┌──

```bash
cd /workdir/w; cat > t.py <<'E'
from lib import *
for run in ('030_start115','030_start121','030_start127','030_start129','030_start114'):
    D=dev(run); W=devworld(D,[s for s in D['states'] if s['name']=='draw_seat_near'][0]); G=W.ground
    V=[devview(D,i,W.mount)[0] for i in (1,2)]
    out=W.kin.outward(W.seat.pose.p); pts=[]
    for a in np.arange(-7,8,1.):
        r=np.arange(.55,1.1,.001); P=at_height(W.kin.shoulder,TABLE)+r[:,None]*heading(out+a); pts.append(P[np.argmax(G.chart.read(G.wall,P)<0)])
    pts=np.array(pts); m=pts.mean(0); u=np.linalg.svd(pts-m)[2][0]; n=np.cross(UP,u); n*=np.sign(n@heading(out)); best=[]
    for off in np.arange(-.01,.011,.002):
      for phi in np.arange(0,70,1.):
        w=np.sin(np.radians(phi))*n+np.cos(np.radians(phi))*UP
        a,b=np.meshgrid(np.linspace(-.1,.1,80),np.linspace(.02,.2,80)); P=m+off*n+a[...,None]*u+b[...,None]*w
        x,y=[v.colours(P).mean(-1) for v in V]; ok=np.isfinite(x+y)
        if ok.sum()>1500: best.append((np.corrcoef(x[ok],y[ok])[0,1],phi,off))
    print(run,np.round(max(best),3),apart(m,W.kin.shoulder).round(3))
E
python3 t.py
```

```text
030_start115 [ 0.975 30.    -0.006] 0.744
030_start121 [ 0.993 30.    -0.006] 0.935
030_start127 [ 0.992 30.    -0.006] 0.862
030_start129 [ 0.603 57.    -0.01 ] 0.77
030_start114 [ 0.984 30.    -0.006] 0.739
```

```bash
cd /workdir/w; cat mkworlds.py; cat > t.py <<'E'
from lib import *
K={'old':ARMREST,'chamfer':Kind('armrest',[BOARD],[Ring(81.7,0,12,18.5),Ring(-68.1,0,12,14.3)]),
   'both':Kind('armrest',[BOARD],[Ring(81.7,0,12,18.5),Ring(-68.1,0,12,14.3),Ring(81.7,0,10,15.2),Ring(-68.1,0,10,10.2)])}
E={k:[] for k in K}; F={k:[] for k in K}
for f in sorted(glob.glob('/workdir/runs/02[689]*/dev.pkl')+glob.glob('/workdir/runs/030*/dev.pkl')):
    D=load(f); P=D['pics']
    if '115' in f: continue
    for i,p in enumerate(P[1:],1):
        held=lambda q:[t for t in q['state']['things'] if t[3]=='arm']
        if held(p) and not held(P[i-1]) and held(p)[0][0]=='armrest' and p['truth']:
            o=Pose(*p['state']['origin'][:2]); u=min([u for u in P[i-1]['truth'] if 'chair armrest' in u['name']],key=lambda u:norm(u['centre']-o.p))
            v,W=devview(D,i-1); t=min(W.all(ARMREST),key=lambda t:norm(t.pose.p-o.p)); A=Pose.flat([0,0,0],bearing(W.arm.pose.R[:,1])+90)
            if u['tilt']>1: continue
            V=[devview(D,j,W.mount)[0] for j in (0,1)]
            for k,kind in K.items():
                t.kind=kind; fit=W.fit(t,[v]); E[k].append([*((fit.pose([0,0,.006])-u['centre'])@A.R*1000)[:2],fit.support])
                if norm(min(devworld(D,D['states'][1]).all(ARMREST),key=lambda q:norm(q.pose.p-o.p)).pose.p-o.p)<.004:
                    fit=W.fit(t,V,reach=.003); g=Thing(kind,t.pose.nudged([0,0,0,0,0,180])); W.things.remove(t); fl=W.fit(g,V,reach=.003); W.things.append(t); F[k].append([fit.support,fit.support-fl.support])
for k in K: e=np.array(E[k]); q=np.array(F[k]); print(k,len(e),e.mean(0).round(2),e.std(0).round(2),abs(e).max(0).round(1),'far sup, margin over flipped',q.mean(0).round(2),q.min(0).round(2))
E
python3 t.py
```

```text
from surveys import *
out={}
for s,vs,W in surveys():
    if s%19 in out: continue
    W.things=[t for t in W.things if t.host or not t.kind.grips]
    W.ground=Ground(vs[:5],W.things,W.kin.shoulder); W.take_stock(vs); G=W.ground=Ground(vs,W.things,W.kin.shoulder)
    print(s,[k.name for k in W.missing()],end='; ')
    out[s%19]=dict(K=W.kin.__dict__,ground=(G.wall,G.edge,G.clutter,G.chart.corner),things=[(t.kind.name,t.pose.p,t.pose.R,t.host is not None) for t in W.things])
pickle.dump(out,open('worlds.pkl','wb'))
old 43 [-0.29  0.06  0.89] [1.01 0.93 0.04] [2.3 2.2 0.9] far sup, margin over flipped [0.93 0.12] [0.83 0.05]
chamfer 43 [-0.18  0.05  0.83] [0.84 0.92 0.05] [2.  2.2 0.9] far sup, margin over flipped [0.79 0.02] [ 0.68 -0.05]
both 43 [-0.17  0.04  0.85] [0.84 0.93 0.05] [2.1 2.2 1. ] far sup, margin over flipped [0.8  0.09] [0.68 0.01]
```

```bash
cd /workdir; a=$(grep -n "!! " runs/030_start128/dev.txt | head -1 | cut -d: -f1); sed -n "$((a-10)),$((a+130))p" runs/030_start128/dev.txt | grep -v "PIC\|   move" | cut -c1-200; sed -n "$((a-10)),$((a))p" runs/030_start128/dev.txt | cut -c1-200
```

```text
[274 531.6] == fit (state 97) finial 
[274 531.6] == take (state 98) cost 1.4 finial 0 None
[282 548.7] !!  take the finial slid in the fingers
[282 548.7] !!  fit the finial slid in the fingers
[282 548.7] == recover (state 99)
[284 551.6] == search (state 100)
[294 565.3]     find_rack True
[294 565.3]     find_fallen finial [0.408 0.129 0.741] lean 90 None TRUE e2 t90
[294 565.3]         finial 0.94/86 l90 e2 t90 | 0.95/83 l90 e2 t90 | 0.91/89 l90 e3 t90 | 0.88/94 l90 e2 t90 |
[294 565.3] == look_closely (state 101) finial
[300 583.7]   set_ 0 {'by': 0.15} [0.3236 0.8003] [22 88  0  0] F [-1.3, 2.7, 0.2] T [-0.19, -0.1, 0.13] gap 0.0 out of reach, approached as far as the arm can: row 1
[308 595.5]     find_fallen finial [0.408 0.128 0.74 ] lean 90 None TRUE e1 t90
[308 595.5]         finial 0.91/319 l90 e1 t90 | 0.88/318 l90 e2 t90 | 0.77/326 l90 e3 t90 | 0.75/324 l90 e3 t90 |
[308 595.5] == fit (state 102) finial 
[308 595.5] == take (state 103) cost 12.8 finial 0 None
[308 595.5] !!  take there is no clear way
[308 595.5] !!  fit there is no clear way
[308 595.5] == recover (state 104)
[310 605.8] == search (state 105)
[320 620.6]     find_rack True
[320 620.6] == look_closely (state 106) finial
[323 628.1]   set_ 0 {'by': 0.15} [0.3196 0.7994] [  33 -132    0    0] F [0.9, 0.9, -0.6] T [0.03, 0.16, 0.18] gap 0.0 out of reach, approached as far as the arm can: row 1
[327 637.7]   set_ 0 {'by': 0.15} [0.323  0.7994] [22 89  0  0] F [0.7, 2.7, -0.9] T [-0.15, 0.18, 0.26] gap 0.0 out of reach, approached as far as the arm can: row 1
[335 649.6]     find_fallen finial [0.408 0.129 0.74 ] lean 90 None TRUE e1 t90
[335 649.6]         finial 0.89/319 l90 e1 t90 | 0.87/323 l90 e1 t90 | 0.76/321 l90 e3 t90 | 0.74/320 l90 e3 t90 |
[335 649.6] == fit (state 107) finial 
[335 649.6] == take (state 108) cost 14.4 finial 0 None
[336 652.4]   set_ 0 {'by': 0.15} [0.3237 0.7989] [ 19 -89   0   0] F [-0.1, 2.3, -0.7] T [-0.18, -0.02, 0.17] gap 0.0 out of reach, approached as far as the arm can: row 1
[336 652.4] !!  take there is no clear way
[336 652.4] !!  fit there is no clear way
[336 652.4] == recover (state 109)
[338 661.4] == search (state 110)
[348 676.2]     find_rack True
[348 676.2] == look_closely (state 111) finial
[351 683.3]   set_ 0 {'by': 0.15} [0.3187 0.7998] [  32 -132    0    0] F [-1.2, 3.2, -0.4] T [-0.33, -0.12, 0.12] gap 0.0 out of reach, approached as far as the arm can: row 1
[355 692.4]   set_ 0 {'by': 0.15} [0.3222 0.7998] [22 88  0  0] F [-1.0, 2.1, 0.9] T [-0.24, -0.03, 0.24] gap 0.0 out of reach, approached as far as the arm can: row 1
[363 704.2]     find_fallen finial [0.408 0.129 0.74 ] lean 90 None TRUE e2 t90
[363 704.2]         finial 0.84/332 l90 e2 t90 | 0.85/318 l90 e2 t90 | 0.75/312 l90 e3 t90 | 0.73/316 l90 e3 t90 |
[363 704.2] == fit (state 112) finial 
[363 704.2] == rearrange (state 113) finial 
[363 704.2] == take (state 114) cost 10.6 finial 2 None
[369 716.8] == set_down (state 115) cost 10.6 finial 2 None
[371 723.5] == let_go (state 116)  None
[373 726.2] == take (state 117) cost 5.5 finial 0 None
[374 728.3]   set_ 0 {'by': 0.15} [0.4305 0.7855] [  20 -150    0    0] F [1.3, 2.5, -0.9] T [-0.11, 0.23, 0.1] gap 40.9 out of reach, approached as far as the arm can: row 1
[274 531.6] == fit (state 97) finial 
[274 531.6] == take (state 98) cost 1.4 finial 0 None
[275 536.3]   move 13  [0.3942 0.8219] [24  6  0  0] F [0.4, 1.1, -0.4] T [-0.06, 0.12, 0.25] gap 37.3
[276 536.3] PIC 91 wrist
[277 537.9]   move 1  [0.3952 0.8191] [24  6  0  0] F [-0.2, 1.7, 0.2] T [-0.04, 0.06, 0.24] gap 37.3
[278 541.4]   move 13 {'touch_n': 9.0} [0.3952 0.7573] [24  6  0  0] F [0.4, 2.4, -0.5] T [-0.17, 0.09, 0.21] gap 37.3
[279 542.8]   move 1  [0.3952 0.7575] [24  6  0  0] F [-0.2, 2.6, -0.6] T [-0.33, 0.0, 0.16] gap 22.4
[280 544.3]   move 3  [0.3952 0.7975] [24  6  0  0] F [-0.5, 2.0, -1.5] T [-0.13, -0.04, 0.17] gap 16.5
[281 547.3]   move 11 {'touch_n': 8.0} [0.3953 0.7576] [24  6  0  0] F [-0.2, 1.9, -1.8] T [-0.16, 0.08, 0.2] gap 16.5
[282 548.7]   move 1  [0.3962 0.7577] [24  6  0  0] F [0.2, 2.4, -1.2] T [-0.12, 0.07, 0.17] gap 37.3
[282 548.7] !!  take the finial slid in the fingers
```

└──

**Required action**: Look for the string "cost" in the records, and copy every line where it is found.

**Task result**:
[274 531.6] == take (state 98) cost 1.4 finial 0 None
[308 595.5] == take (state 103) cost 12.8 finial 0 None
[335 649.6] == take (state 108) cost 14.4 finial 0 None
[363 704.2] == take (state 114) cost 10.6 finial 2 None
[369 716.8] == set_down (state 115) cost 10.6 finial 2 None
[373 726.2] == take (state 117) cost 5.5 finial 0 None
[274 531.6] == take (state 98) cost 1.4 finial 0 None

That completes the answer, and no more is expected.